A Study in Participants With Relapsed or Refractory Multiple Myeloma for IBI3003

Inclusion Criteria：

1. Age ≥18 years.

2. Documented initial diagnosis of multiple myeloma according to IMWG diagnostic criteria.

3. At least one of the following measurable disease indicators:

   • Serum M-protein ≥ 5 g/L（For IgA and IgD subtypes, it is recommended to use quantitative immunoglobulin measurements instead of M protein）
   • Urine M-protein ≥200 mg/24h
   • Serum free light chain (FLC) test: affected FLC level ≥100 mg/L and abnormal serum FLC ratio (<0.26 or >1.65)

4. Life expectancy ≥3 months.

5. Fertile females and sexually active fertile males must agree to use highly effective contraception (failure rate <1% per year) during the study and for 90 days after the last dose of the investigational drug. For participants in the clinical trial, contraceptive measures must comply with local regulations regarding the use of contraceptive methods. Females and males must agree not to donate eggs (ova, oocytes) or sperm during the study and for 90 days after the last dose of the investigational drug.

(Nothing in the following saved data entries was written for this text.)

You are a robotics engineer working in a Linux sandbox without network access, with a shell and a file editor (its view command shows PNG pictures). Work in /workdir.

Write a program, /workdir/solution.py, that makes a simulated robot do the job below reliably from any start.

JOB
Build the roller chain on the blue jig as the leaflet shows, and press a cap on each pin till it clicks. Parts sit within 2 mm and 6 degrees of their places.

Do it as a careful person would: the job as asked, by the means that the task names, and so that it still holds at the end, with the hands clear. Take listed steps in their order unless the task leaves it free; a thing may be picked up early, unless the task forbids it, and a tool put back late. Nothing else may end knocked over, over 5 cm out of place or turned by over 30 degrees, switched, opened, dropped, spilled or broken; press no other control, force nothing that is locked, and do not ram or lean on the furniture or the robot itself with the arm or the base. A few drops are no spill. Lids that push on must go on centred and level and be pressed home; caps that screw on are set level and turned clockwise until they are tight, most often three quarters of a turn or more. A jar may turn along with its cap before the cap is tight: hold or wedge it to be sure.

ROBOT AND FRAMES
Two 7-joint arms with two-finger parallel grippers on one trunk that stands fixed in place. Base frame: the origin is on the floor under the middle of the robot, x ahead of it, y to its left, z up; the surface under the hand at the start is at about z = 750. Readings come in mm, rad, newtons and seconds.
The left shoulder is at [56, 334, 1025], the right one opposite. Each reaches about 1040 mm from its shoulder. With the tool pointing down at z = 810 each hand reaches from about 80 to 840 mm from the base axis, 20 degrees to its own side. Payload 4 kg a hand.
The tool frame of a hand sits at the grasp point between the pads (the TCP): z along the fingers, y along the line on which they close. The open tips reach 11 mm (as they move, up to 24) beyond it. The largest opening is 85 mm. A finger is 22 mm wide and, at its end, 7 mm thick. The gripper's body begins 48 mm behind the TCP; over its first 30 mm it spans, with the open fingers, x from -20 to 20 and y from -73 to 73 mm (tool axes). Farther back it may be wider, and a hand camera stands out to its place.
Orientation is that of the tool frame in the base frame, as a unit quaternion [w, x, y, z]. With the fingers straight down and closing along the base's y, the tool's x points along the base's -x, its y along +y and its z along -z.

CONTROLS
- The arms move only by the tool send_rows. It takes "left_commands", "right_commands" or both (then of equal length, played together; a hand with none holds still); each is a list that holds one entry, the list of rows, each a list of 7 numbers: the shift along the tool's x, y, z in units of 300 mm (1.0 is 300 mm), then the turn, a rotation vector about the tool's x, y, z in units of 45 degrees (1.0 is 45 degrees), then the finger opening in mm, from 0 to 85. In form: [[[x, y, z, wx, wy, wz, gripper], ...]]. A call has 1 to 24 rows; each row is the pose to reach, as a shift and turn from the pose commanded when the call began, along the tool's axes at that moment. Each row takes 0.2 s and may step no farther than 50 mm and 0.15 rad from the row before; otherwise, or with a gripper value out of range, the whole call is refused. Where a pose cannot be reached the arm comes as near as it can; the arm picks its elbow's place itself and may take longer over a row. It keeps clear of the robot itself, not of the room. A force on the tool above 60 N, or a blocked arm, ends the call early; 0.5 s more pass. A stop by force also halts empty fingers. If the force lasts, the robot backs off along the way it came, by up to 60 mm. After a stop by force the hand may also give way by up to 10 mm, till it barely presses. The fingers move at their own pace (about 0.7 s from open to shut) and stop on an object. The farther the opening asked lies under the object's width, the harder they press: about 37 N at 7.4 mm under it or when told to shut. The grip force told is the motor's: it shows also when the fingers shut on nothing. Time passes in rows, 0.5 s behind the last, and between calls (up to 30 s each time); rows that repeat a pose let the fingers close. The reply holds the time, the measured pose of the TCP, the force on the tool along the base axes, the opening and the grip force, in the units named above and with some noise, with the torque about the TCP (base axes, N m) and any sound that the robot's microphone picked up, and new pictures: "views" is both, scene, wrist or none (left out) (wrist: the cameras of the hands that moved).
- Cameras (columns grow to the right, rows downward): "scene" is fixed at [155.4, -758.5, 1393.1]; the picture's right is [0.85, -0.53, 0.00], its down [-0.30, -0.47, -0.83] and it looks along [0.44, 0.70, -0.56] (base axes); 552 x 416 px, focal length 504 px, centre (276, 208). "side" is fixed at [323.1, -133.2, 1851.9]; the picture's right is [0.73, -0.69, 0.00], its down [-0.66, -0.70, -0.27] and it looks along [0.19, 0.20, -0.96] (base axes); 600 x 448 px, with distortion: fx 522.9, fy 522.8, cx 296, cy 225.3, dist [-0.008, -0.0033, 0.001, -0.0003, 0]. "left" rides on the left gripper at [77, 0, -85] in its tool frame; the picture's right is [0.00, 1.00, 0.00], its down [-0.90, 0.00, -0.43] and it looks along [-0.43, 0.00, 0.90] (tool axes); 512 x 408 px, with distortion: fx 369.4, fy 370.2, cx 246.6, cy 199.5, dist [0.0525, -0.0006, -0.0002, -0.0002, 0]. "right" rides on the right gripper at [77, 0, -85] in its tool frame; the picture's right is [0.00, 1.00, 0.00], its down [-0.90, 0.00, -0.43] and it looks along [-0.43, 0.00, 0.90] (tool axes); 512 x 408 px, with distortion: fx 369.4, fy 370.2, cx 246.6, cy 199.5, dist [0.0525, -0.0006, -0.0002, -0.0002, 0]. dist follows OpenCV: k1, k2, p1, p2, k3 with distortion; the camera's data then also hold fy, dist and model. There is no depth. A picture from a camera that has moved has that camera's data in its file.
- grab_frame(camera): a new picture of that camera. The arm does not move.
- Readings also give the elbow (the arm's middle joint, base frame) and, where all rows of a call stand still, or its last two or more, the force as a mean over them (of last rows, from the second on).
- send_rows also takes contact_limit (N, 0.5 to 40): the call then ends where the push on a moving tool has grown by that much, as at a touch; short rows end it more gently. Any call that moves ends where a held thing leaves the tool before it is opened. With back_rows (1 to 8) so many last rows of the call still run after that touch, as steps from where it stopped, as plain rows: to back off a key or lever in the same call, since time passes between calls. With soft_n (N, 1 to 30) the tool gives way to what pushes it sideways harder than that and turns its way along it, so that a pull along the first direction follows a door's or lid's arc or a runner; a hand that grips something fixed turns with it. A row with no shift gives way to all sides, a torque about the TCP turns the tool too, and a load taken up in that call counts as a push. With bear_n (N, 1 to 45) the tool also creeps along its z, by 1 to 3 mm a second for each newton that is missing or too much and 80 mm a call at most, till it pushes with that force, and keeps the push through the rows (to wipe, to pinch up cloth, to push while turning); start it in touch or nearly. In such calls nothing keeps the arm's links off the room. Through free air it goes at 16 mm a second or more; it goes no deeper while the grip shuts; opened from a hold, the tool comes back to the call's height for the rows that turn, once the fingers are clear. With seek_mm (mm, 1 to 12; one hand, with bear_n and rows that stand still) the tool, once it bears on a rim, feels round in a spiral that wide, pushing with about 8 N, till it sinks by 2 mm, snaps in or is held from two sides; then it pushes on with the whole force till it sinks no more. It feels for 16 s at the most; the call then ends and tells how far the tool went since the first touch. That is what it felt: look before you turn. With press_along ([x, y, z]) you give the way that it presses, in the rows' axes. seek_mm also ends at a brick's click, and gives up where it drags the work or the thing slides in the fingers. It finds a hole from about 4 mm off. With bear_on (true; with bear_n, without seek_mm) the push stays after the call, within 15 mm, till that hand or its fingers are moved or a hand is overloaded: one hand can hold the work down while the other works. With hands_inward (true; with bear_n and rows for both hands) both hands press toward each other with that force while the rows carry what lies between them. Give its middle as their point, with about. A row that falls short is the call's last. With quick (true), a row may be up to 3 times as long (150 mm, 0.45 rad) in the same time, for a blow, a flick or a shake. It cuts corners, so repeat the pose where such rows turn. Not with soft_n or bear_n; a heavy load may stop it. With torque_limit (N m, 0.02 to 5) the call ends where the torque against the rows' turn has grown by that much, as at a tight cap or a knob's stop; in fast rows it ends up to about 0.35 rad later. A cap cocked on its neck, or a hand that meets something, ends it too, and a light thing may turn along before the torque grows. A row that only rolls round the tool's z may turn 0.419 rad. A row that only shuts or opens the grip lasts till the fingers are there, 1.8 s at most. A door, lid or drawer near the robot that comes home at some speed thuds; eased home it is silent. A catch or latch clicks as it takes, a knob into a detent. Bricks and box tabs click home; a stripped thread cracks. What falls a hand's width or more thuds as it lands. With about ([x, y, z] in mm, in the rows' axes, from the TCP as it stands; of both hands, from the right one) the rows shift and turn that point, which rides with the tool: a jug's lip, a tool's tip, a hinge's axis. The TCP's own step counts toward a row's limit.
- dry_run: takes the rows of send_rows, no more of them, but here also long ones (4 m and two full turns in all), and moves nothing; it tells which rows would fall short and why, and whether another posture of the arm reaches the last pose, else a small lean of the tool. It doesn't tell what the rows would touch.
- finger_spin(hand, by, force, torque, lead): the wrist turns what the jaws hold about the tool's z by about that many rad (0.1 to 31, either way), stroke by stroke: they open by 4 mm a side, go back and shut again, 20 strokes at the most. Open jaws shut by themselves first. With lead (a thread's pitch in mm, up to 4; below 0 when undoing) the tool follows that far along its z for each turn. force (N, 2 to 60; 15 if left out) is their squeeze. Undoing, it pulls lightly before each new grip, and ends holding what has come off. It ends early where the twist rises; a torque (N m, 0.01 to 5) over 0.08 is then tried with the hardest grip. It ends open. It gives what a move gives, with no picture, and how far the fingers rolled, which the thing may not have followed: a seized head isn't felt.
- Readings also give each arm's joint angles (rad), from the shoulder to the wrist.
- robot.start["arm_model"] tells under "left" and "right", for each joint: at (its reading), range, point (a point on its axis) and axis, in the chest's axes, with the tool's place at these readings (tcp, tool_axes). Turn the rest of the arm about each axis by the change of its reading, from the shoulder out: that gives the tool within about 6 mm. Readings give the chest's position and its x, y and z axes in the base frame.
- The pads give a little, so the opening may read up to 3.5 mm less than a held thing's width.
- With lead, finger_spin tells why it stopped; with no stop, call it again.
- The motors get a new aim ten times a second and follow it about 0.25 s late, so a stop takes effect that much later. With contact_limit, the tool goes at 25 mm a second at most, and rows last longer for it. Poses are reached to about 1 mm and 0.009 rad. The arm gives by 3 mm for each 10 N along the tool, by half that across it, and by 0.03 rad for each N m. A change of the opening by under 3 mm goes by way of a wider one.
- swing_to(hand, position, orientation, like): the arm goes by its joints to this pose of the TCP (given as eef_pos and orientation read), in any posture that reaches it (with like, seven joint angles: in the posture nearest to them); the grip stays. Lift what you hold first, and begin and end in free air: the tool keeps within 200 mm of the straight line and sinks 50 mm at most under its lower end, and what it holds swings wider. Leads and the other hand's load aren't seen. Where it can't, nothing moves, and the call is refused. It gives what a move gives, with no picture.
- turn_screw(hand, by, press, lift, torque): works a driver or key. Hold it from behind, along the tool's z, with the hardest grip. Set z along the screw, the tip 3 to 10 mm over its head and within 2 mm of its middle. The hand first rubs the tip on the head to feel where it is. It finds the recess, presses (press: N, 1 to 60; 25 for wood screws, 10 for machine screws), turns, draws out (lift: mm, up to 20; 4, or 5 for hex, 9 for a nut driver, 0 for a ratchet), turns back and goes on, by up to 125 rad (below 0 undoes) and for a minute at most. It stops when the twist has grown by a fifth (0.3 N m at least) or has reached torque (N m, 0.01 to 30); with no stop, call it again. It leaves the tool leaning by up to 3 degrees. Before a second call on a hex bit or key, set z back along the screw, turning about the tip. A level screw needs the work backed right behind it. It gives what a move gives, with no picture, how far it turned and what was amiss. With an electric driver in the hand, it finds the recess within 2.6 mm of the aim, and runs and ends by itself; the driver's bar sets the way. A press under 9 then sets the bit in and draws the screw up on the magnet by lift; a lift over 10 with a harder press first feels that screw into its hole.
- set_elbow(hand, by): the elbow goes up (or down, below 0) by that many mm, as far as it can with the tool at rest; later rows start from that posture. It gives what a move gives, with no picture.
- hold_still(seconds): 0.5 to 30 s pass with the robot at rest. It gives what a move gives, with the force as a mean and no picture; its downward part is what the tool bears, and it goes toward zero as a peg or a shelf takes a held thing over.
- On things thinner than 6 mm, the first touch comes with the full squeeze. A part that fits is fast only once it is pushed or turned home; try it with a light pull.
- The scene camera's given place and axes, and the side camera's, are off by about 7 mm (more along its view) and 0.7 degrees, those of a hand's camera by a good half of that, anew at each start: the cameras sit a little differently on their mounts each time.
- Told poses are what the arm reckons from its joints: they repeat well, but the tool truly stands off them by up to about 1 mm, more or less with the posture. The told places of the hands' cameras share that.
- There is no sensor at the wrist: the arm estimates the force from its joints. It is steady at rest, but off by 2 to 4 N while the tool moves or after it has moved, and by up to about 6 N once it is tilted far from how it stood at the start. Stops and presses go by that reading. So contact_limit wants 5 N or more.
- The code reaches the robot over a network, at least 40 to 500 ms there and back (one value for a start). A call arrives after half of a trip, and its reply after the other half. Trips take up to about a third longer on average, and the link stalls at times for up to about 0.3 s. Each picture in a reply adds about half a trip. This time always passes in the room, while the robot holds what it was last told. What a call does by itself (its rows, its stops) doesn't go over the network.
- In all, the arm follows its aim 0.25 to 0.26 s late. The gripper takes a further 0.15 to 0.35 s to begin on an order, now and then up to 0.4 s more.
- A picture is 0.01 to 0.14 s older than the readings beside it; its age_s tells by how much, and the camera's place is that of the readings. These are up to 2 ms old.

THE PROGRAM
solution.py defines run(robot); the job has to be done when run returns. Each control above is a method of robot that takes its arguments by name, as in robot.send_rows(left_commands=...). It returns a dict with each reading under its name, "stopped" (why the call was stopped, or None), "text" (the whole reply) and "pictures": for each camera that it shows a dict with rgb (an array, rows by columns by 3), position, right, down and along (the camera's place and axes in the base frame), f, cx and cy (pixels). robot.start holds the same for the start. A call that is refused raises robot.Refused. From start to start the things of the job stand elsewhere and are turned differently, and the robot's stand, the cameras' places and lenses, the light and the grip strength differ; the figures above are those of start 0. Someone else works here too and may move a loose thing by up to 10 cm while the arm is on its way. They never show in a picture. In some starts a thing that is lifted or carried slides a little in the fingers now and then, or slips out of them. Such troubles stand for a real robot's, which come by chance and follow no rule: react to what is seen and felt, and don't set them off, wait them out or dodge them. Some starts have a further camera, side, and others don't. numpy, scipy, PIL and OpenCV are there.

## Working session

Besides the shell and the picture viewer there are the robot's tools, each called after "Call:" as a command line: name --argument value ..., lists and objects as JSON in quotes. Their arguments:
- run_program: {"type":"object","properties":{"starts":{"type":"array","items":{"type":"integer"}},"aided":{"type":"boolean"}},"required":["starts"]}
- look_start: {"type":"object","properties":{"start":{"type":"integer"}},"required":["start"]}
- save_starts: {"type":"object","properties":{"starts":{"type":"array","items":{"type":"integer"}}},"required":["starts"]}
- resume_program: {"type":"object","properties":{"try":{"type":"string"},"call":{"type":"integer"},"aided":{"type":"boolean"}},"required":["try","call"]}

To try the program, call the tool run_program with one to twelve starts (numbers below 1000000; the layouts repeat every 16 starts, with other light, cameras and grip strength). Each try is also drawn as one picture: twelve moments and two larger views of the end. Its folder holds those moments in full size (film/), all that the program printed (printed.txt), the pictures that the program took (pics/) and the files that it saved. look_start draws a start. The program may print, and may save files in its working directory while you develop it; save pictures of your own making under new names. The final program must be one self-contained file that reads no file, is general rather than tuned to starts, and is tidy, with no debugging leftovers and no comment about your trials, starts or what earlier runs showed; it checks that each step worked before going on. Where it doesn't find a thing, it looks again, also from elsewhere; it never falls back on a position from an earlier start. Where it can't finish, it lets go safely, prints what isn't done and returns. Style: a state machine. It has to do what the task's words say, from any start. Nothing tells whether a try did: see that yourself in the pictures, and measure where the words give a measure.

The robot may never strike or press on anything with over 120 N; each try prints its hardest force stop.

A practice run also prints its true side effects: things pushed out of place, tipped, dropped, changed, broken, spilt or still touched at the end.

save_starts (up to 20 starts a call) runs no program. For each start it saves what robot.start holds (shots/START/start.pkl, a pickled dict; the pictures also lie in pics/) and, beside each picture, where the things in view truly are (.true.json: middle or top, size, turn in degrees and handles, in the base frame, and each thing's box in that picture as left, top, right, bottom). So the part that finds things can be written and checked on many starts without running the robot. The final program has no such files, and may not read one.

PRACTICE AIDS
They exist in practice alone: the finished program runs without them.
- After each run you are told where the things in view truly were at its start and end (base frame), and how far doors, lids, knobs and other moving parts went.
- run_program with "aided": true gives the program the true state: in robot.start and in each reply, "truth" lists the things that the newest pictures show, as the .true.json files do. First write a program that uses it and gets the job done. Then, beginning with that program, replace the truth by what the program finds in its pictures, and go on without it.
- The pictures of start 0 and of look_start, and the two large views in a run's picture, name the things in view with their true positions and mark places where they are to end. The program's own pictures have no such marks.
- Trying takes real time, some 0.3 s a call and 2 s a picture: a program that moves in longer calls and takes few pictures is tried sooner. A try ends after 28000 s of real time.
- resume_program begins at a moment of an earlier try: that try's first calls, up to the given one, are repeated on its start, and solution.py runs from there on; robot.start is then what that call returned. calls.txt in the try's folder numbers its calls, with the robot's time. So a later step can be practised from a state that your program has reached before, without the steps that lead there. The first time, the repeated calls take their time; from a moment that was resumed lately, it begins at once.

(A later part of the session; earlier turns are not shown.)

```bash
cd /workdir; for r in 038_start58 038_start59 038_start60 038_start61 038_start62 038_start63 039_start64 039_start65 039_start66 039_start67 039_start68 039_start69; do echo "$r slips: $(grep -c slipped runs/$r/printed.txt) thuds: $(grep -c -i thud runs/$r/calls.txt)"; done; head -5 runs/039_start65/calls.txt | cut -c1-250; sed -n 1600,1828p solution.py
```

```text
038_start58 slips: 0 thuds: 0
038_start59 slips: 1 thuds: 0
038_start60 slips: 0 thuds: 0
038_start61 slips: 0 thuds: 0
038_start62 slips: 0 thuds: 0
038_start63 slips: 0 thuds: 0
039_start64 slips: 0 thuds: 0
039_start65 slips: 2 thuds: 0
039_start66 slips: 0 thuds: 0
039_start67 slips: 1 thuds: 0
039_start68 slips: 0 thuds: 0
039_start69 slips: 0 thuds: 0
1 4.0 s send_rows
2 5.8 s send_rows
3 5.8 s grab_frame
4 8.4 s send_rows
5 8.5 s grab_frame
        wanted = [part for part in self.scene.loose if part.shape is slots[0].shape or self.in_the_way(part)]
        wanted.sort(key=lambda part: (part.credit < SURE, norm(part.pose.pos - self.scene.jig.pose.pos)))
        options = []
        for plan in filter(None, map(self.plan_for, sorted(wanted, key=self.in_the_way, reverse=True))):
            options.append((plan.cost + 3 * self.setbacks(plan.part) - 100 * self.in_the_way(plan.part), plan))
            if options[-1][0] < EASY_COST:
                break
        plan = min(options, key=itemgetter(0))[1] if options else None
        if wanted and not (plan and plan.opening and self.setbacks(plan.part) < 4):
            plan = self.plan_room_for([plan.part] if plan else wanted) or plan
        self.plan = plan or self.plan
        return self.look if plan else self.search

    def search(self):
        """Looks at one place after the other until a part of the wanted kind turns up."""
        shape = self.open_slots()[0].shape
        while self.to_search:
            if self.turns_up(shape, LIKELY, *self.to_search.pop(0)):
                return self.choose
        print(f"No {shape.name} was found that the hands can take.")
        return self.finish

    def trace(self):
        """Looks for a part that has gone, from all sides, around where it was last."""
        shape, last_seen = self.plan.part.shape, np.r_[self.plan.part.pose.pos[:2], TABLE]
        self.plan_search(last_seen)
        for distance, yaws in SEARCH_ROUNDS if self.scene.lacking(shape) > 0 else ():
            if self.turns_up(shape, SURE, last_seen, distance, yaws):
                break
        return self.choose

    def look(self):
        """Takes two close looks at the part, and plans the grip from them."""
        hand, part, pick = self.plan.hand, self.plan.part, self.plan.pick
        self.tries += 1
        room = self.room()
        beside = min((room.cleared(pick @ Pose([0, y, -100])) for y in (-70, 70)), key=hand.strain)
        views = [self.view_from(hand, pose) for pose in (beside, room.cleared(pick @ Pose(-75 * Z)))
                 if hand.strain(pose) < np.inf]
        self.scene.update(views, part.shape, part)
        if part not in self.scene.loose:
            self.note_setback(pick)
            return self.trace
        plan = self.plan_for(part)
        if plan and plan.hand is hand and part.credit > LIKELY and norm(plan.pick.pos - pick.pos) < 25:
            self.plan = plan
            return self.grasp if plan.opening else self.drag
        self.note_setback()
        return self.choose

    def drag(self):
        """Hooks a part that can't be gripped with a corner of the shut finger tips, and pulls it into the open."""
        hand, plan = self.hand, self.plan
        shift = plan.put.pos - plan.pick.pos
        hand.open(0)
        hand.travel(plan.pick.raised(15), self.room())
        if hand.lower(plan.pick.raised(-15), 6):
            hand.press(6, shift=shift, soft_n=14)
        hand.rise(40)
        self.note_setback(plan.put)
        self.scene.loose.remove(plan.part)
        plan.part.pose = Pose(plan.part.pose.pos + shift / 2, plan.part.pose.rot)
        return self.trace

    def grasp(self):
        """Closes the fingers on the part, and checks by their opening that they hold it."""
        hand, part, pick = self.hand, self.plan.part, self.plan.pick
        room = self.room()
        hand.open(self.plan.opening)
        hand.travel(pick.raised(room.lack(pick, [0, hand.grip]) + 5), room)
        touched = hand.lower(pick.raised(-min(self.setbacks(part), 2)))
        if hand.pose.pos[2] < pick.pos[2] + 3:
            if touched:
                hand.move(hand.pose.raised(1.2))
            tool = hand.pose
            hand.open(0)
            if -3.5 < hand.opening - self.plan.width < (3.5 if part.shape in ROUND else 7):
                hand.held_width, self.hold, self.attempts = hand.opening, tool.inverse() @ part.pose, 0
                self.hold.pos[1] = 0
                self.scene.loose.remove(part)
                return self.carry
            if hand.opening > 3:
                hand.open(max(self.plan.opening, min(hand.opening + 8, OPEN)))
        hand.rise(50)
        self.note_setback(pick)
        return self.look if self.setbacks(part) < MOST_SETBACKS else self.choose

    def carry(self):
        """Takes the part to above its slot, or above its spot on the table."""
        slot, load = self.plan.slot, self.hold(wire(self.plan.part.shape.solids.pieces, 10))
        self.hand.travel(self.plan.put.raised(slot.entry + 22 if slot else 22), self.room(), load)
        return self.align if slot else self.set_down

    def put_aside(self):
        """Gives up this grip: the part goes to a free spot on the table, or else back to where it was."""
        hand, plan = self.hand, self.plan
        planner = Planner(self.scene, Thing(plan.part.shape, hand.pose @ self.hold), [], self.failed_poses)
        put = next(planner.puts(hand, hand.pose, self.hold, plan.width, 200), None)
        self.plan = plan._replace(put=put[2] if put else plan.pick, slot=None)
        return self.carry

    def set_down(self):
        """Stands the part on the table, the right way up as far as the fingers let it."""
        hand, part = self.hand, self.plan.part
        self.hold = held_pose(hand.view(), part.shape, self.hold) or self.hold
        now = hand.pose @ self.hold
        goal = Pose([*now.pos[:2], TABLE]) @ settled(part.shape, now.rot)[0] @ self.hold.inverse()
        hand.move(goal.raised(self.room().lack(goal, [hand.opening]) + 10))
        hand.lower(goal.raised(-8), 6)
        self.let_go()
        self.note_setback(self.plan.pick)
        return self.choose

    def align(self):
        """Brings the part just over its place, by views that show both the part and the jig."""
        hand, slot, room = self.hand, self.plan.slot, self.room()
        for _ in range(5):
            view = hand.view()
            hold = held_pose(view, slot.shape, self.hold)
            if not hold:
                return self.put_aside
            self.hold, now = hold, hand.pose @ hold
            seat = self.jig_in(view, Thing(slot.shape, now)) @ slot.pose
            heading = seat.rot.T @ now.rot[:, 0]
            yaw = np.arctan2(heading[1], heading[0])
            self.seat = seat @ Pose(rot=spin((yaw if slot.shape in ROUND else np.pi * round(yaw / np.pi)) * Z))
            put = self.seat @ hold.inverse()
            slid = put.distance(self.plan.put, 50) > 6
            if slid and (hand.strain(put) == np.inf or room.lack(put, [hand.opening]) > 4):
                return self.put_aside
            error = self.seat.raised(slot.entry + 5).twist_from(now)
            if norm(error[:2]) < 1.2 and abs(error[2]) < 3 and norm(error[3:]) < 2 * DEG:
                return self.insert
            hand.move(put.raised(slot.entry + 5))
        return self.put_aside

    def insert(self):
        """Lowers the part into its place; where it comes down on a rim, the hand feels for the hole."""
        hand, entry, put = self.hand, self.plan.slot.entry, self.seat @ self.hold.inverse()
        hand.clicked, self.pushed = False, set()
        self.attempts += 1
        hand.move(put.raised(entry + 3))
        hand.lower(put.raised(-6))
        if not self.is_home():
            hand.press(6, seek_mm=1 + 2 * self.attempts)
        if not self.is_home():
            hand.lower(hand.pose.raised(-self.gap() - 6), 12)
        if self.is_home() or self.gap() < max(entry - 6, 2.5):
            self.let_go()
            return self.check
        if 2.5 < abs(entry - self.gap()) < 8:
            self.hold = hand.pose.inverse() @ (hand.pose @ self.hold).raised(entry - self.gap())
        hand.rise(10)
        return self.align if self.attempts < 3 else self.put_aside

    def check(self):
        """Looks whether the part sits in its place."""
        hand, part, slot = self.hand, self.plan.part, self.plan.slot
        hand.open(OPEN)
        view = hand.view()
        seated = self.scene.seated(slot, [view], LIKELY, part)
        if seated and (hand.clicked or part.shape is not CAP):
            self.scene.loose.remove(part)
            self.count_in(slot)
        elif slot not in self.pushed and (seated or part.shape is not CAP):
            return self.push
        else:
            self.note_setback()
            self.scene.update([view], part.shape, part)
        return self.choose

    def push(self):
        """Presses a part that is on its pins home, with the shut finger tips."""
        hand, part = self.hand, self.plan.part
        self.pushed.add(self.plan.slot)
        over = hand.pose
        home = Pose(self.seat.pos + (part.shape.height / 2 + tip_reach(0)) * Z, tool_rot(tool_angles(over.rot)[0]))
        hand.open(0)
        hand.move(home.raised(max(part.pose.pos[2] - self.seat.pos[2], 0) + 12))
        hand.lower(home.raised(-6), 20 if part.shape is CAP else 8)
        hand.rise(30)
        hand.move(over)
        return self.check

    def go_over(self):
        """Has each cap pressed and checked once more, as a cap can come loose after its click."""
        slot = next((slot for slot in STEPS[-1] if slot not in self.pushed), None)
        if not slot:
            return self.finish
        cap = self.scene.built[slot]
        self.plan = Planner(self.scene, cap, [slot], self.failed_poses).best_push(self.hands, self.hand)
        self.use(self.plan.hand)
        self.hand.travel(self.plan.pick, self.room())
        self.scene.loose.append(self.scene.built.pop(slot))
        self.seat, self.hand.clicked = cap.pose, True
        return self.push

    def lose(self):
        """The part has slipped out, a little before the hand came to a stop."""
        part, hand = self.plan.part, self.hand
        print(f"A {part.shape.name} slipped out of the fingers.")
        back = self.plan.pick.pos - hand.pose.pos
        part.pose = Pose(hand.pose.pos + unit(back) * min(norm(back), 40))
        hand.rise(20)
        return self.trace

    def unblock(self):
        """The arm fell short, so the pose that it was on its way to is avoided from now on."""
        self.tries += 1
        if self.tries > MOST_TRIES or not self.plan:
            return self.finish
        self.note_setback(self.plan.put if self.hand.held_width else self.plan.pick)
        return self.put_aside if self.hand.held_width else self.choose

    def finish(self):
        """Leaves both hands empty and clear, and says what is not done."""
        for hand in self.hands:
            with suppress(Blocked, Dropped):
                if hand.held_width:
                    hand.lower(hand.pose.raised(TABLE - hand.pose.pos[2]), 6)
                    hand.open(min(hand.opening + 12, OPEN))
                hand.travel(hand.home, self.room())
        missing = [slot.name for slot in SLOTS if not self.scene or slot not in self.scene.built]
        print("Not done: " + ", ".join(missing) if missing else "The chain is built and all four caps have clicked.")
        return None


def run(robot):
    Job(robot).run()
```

6. Willing and able to comply with the prohibitions and restrictions specified in this protocol.

Exclusion Criteria：

1. Previous treatment with any BCMA-targeted therapy and any GPRC5D-targeted therapy. Patients who have received either BCMA-targeted or GPRC5D-targeted therapy are allowed to participate in the study.
2. Known active CNS involvement or exhibits clinical signs of meningeal involvement of multiple myeloma.
3. Spinal cord compression that leads to limited self-care ability occurs within six months prior to informed consent or is expected to occur in the near future.
4. Have history of primary immunodeficiency.
5. Have history of organ transplantation.
6. Have received allogeneic hematopoietic stem cell transplantation within 6 months before the first administration of the study drug, or have received autologous stem cell transplantation within 3 months before the first administration of the study drug.